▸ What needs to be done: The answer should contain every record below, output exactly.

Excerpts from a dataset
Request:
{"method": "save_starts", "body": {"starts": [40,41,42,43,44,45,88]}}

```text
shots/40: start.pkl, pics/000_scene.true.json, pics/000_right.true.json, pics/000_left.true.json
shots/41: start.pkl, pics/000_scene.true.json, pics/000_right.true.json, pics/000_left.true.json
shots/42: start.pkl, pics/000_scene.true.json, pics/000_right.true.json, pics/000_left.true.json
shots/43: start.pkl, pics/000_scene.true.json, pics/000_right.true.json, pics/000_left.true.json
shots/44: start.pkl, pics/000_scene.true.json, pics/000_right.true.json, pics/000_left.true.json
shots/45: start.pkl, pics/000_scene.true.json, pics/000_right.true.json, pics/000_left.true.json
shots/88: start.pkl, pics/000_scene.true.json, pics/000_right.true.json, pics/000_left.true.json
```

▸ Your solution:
Request:
{"method": "save_starts", "body": {"starts": [40,41,42,43,44,45,88]}}

```text
shots/40: start.pkl, pics/000_scene.true.json, pics/000_right.true.json, pics/000_left.true.json
shots/41: start.pkl, pics/000_scene.true.json, pics/000_right.true.json, pics/000_left.true.json
shots/42: start.pkl, pics/000_scene.true.json, pics/000_right.true.json, pics/000_left.true.json
shots/43: start.pkl, pics/000_scene.true.json, pics/000_right.true.json, pics/000_left.true.json
shots/44: start.pkl, pics/000_scene.true.json, pics/000_right.true.json, pics/000_left.true.json
shots/45: start.pkl, pics/000_scene.true.json, pics/000_right.true.json, pics/000_left.true.json
shots/88: start.pkl, pics/000_scene.true.json, pics/000_right.true.json, pics/000_left.true.json
```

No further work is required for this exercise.